Almost a decade later, two words uttered by a dear friend would continue to resonate and shape the way I view opportunities and relationships. He was 100 percent right — why do we settle? For stability? Out of fear? Past disappointments? Whatever the reason, by not settling you honor yourself by staying true to your dreams and preserving the integrity of your purpose. Doing so may cause anxiety or worry, but in the long term will bring you closer to living the life you’ve imagined. Being practical and risk averse may postpone these decisions, but you owe it to yourself to try, in both relationships and career endeavors.
Let’s start with your career. Remembering that life is short, a topic that has been famously discussed by both Jobs and Bezos, puts into perspective what’s important and redefines what you can do now to prioritize that. By looking at your future self at the end of your life you can reframe your goals and begin to disregard the worries and fears that limit the passions of your soul.
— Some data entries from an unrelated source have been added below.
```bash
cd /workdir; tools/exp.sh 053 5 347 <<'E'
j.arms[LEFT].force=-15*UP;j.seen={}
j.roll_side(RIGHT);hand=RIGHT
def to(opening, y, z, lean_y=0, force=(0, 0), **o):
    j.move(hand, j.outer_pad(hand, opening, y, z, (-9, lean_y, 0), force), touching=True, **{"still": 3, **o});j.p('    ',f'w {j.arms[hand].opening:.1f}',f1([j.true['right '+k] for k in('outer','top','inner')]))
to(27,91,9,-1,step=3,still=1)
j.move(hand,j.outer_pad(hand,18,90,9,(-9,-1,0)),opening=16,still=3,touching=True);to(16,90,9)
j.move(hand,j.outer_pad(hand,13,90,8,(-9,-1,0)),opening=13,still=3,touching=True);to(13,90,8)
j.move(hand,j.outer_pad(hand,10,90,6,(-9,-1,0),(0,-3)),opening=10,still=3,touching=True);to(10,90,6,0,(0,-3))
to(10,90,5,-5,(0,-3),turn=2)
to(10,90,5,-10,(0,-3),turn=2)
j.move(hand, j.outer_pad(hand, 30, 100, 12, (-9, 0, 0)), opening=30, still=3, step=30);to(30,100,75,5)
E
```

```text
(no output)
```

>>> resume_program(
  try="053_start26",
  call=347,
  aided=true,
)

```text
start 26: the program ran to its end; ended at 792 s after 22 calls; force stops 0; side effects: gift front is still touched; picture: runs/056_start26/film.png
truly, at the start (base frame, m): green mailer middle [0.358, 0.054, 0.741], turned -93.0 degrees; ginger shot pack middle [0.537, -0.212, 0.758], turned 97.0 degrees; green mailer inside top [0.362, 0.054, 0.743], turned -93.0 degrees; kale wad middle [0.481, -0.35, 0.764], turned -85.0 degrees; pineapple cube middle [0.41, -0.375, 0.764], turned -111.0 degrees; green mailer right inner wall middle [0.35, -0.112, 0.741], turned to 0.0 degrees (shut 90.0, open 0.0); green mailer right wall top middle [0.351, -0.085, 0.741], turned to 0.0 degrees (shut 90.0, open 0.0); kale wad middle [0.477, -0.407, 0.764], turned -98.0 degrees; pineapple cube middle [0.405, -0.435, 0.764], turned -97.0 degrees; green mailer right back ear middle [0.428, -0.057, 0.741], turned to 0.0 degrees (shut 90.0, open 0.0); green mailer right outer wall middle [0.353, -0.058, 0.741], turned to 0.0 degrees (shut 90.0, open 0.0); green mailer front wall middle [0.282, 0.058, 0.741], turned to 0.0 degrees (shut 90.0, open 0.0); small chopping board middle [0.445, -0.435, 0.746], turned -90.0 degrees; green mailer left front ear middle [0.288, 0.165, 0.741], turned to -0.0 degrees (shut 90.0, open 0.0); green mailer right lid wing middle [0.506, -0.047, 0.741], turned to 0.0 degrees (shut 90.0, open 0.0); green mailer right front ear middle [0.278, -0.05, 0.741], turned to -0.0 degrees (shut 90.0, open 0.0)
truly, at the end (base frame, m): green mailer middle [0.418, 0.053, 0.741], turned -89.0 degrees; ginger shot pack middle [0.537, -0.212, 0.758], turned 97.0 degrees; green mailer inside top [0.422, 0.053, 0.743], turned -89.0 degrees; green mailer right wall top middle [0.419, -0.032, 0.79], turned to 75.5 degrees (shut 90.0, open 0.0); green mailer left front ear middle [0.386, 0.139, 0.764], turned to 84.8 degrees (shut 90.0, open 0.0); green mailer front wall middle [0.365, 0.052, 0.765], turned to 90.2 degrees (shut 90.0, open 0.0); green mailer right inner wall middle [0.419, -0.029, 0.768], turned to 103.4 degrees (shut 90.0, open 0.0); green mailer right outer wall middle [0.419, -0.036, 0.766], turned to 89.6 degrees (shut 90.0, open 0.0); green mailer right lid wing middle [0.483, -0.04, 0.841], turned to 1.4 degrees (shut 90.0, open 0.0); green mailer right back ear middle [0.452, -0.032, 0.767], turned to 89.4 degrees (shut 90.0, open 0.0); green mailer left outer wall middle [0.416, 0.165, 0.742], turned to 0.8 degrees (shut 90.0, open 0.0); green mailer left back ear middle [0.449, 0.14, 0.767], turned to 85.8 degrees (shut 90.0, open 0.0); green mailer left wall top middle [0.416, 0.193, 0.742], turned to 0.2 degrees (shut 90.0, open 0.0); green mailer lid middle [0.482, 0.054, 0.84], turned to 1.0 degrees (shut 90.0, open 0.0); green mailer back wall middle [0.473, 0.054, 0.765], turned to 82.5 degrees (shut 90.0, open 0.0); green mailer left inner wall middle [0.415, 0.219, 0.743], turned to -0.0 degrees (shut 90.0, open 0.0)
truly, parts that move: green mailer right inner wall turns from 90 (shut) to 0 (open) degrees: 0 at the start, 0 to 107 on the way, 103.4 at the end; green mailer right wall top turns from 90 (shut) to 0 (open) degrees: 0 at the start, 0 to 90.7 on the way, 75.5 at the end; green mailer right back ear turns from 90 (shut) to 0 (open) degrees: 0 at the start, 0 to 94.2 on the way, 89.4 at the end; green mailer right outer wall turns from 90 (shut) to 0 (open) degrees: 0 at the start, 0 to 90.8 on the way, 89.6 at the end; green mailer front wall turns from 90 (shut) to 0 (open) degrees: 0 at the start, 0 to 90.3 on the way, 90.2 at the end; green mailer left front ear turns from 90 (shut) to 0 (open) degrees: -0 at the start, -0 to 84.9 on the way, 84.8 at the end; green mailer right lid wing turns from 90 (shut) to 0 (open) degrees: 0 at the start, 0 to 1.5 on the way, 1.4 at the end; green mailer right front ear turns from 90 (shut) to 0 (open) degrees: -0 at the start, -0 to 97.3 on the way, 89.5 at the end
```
The reality of death and the weight of regret can help clarify the decision(s) you must make.
From an interview with Forbes, Bezos explains it like so when he decided to pursue Amazon:
The framework I found which made the decision incredibly easy was what I called – which only a nerd would call — a ‘regret minimization framework.’ So I wanted to project myself forward to age 80 and say, ‘OK, now I’m looking back on my life. I want to have minimized the number of regrets I have.’ (If I did not start Amazon) I knew that that would haunt me every day.”
And Jobs explained it this way in his commencement address to Stanford University:
Remembering that I’ll be dead soon is the most important tool I’ve ever encountered to help me make the big choices in life. Because almost everything — all external expectations, all pride, all fear of embarrassment or failure — these things just fall away in the face of death, leaving only what is truly important. Remembering that you are going to die is the best way I know to avoid the trap of thinking you have something to lose. You are already naked. There is no reason not to follow your heart.
The purpose of not settling is to allow yourself to flourish in ways you know you’re capable of and to take risks that, while potentially uncomfortable at first, will uplift your spirits and fuel your passions. Be authentic and honest with yourself about the life you want to live.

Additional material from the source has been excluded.